綠兒罵道︰"神經病。亂講!我哪有求神收了他的性命。我不過是說,既然病了,何不早死,免得還拖累人。要是老天爺真的如此靈驗,讓我有求必應,那我趕明兒就求他讓你早死早超生,省得活著是個糊涂人,死了也是糊涂鬼。"
桓蠣怒道︰"你又清楚明白了?你不過仗著爹疼你,就刁蠻胡鬧,連哥哥也不放在眼里!衛朗死了是你活該。"綠兒朝他做鬼臉,叫道︰"不服氣麼?誰叫你這麼討人厭,文不成武不就,是個窩囊廢。不及二哥一半,更加不及大哥十分之一。就連姐姐們嫁了人都收到夫家好大一筆聘禮。這家里多了你有什麼用?不過多條米蟲,還拖累家人。"
桓蠣大怒,臉漲得通紅,不再顧忌,叫道︰"你未過門就克死了丈夫,命帶煞星,天生的不吉利。看以後誰還敢娶你。你這輩子都嫁不掉!
"你,你……"綠兒氣得臉蛋嫣紅,目中帶淚。"你咒我?!我告訴阿爹去。"跺跺腳,轉身就走。

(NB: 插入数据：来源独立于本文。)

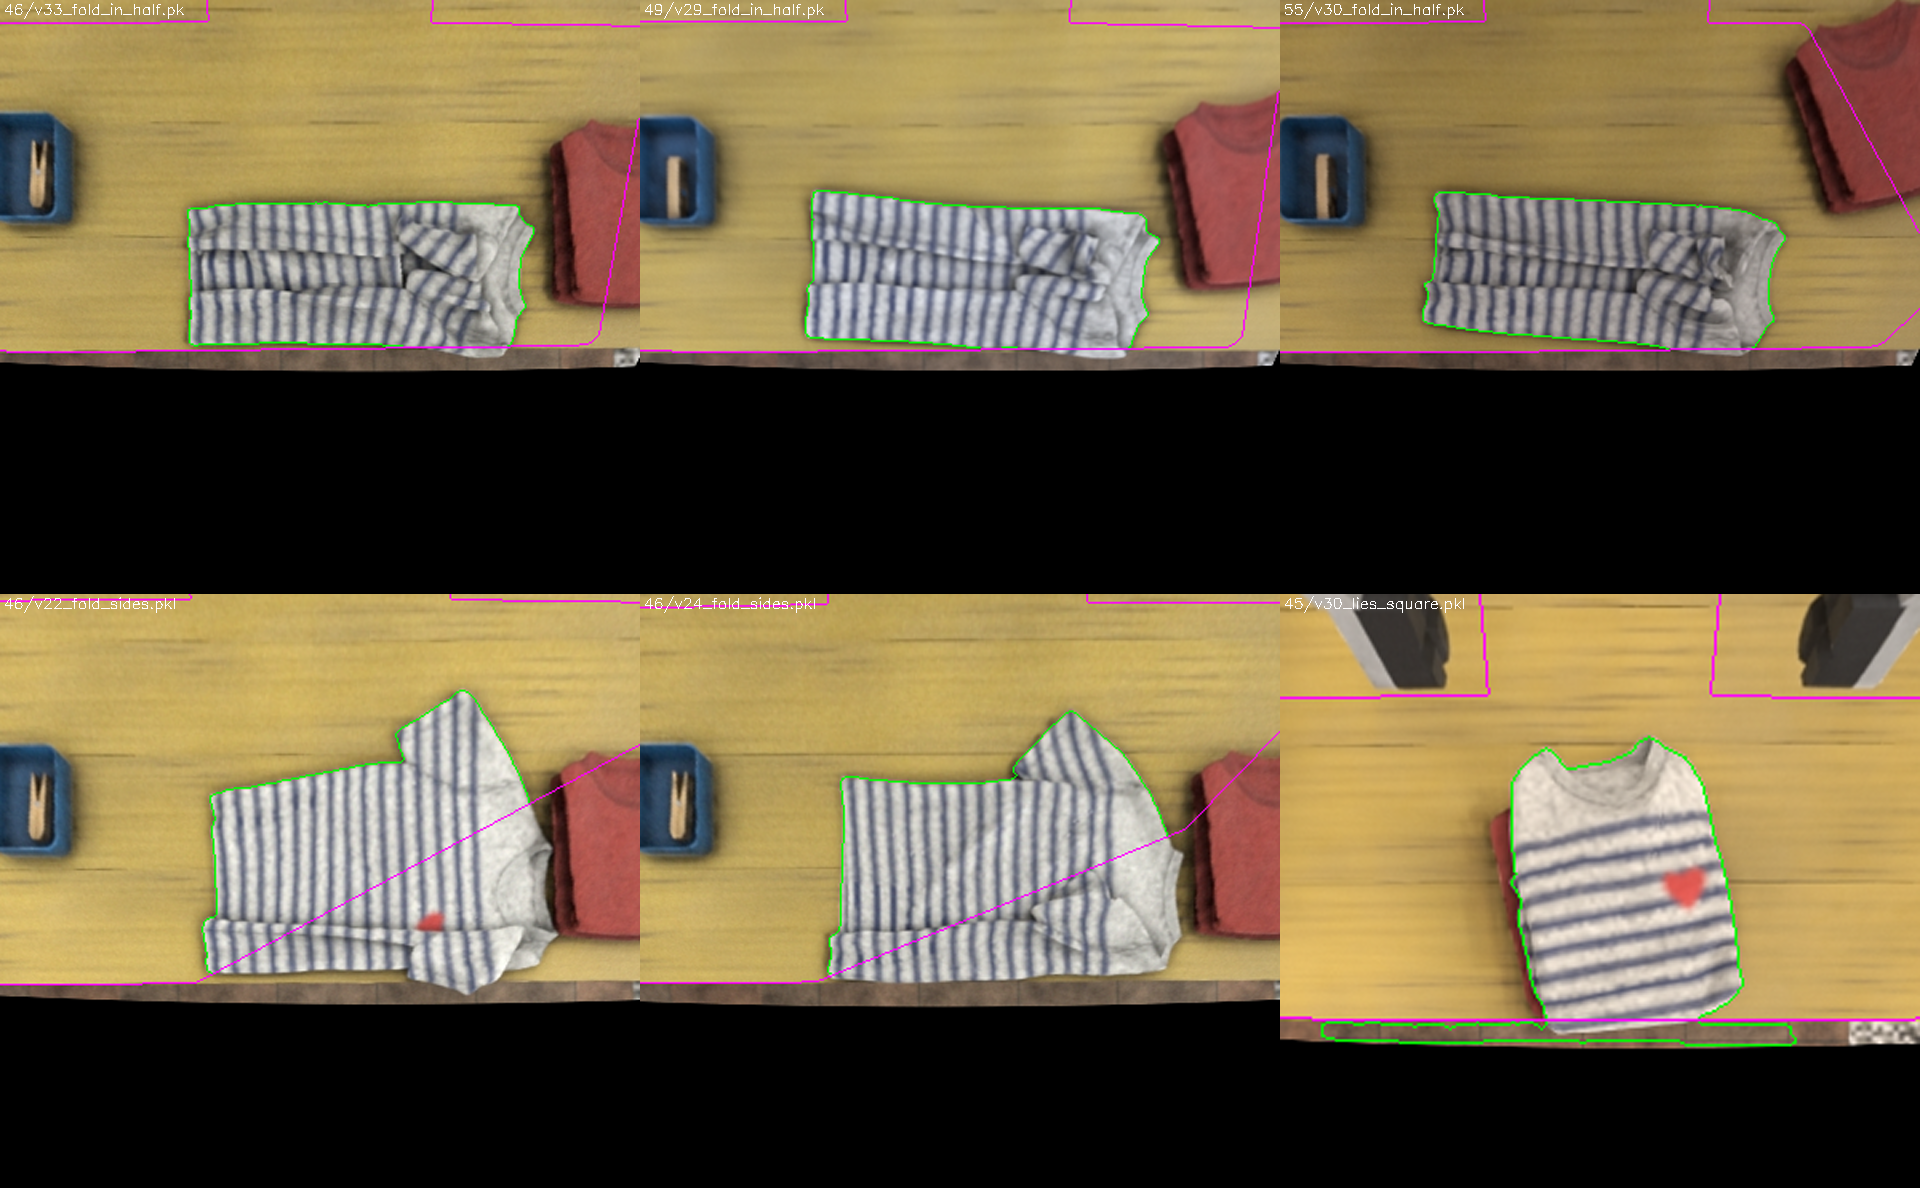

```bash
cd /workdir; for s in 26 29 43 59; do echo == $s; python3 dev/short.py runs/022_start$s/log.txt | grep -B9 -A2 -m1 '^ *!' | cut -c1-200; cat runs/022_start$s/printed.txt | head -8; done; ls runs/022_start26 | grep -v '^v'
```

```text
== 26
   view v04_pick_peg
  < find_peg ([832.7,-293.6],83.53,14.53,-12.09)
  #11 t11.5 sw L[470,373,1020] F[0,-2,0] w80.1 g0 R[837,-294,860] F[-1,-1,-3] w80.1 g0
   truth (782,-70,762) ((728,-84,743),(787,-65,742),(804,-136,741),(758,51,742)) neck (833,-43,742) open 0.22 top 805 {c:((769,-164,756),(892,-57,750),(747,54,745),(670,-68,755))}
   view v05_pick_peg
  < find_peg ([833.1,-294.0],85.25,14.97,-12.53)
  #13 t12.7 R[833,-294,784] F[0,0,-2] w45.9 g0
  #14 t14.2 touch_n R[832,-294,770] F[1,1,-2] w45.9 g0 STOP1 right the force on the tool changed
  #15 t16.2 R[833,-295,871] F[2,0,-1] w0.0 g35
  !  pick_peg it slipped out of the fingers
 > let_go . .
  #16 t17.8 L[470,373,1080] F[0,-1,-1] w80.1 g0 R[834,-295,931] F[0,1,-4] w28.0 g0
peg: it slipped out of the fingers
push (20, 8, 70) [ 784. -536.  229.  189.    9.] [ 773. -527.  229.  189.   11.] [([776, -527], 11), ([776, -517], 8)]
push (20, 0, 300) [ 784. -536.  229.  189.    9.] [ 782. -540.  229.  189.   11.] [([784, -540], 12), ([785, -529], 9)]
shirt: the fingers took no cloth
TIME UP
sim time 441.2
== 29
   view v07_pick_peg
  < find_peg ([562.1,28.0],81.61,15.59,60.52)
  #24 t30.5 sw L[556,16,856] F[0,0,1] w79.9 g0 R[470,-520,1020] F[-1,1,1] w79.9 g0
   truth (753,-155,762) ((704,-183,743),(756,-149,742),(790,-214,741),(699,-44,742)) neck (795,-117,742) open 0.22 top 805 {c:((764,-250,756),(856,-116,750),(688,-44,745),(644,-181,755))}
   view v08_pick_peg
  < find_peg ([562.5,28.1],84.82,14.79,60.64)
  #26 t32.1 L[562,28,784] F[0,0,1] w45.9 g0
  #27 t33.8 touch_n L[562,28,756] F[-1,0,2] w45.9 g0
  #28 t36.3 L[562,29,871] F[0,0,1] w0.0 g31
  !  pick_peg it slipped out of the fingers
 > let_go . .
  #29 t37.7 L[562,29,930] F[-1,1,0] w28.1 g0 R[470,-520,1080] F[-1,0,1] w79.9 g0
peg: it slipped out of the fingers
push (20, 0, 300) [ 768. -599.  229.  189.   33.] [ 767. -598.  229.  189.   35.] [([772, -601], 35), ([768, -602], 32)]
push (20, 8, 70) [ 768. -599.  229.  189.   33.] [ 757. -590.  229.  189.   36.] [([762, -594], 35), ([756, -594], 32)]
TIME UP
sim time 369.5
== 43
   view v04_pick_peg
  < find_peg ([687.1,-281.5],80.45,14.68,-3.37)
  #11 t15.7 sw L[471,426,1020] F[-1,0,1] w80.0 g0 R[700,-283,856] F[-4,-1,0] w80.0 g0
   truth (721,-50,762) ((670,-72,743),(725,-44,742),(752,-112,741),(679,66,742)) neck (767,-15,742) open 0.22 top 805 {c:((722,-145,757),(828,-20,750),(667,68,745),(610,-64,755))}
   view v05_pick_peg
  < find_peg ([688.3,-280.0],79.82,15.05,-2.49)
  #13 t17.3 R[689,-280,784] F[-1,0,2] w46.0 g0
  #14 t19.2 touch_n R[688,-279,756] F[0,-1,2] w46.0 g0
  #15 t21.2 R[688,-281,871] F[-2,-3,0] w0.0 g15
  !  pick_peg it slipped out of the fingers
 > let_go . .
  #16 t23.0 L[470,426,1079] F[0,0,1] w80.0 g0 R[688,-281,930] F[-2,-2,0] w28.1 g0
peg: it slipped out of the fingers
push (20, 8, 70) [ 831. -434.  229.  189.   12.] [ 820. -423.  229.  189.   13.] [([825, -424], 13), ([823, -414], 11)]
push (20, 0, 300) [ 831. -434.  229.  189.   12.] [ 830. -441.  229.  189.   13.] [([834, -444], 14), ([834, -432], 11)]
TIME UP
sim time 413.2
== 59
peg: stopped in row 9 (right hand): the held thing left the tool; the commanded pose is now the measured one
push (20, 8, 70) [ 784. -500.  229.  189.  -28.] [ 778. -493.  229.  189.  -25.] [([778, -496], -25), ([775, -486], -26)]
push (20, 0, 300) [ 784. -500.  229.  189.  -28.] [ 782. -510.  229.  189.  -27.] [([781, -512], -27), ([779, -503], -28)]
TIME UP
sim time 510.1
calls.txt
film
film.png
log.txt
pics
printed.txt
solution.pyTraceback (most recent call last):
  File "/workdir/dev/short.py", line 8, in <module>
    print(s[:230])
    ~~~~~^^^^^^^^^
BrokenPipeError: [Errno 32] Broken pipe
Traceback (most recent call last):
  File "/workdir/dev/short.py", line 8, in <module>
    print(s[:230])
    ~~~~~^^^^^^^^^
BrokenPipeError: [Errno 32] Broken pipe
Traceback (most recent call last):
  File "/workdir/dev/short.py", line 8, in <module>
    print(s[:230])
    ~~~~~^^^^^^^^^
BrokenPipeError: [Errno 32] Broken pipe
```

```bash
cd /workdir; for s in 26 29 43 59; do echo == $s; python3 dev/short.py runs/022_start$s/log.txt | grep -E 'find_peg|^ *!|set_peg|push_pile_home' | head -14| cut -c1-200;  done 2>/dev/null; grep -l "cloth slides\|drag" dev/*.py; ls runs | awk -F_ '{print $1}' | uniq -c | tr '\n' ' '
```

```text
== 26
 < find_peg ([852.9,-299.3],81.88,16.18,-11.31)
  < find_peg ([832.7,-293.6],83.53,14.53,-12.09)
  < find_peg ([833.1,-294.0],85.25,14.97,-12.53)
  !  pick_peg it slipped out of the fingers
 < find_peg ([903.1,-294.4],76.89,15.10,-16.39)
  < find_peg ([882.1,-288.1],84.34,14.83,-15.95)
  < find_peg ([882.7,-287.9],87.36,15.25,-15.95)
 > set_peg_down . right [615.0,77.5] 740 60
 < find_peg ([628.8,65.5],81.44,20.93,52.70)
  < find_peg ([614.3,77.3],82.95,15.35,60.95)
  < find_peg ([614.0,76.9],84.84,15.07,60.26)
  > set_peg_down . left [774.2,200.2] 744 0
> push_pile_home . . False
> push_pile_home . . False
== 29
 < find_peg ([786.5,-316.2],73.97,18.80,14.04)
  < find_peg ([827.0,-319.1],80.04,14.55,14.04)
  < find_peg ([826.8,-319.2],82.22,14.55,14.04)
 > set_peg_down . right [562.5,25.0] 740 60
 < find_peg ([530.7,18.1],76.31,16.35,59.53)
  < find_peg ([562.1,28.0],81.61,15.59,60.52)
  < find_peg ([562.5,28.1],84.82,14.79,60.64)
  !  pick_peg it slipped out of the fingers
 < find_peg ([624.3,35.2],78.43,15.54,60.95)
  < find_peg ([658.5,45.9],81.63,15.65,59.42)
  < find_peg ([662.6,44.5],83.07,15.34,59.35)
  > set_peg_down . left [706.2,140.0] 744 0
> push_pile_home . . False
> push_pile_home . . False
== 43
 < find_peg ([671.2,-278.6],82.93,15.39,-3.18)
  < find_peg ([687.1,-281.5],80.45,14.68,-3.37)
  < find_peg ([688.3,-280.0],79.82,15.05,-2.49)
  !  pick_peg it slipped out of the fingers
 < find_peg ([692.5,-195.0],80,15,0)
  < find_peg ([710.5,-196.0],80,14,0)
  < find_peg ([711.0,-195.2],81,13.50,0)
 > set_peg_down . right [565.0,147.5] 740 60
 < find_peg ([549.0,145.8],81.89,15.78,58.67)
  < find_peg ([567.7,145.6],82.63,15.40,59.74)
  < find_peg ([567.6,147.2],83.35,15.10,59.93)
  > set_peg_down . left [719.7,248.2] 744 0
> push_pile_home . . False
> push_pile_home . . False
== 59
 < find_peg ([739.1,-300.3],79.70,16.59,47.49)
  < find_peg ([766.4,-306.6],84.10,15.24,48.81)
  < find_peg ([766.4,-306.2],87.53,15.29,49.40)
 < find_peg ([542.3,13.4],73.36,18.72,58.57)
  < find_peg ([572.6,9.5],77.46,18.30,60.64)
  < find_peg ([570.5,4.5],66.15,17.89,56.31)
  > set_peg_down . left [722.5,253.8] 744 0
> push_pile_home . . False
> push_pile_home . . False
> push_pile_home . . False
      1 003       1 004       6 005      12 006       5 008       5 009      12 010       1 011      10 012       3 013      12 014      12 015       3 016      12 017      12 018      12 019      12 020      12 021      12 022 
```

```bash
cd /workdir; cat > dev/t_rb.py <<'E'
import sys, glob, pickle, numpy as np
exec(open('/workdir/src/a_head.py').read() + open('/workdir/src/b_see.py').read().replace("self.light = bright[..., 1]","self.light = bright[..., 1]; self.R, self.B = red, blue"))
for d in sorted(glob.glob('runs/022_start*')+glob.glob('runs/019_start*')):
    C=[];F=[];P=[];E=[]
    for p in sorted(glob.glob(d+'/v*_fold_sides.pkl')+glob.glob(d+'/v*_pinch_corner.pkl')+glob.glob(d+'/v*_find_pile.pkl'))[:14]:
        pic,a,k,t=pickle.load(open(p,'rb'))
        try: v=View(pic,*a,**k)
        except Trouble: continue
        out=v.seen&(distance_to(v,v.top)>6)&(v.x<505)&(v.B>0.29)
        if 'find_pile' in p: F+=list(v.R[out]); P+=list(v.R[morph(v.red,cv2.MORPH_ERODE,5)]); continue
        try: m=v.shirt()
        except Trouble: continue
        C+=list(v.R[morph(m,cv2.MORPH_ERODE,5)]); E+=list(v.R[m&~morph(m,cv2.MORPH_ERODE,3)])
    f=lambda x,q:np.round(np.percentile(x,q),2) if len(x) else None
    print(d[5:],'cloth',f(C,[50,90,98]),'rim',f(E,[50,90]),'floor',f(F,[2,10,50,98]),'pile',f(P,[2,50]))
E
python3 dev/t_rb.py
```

殷仲思一把拉住她,說道︰"且慢。"唉,這兩個小的,都是嬌寵慣了,一言不和便斗嘴,又是誰都不肯相讓半步。向來罵人無好口,這不,越罵越不象話,越鬧越僵。
綠兒惱道︰"干嗎拉住我?我要去告訴阿爹啦。"
殷仲思微笑道︰"羞不羞?有什麼事情自己不能解決的,非要去告狀不可?"桓蠣雖則臉上裝得不在乎,心里實緊張︰要是告到阿爹那里,阿爹肯定理由也不要听就會數落他的不是。何況近來他又惹他生氣,他更不會幫著他。阿爹一踫到小妹的事就偏心,實在氣人!
綠兒不依道︰"可是他不公平。我才不是告狀,我是要討個公道。"
"哦?他怎麼不公平了?"
"他,他以大欺小。我是妹妹,年紀比他小,他應該讓著我才對。"
"誰說的?我只听到過有理走遍天下,可沒听誰說過年紀小走遍天下,還可以橫行無忌。"
綠兒哇哇大叫︰"你也偏幫他說我的不是。你應該站在我這一邊才對。我不要!你偏心!你好沒良心!"
殷仲思笑道︰"我哪里沒良心了?我得了你什麼好處?"
綠兒語塞,差點被急促咽下的口水嗆到,心中暗怒,狠狠瞪著他,心里罵道︰這個惡心傲慢自大裝模作樣假笑愛欺負人的討厭鬼!哼,你看著好了,一有機會我就把你千刀萬剮。好後悔上次沒有叫他下跪投降,今天他才會這樣猖狂。
"你一定肚子里在罵我。這叫做'月復腓',最小人不過。"
綠兒哼道︰"你又知道了?難道你是我肚子里的蛔蟲?"扭過了頭不理他。可惡!他有時候也應該關心體貼她一下嘛。為什麼感覺不到一點他的愛意,還幫著旁人來欺負她?!想起來也叫人傷心。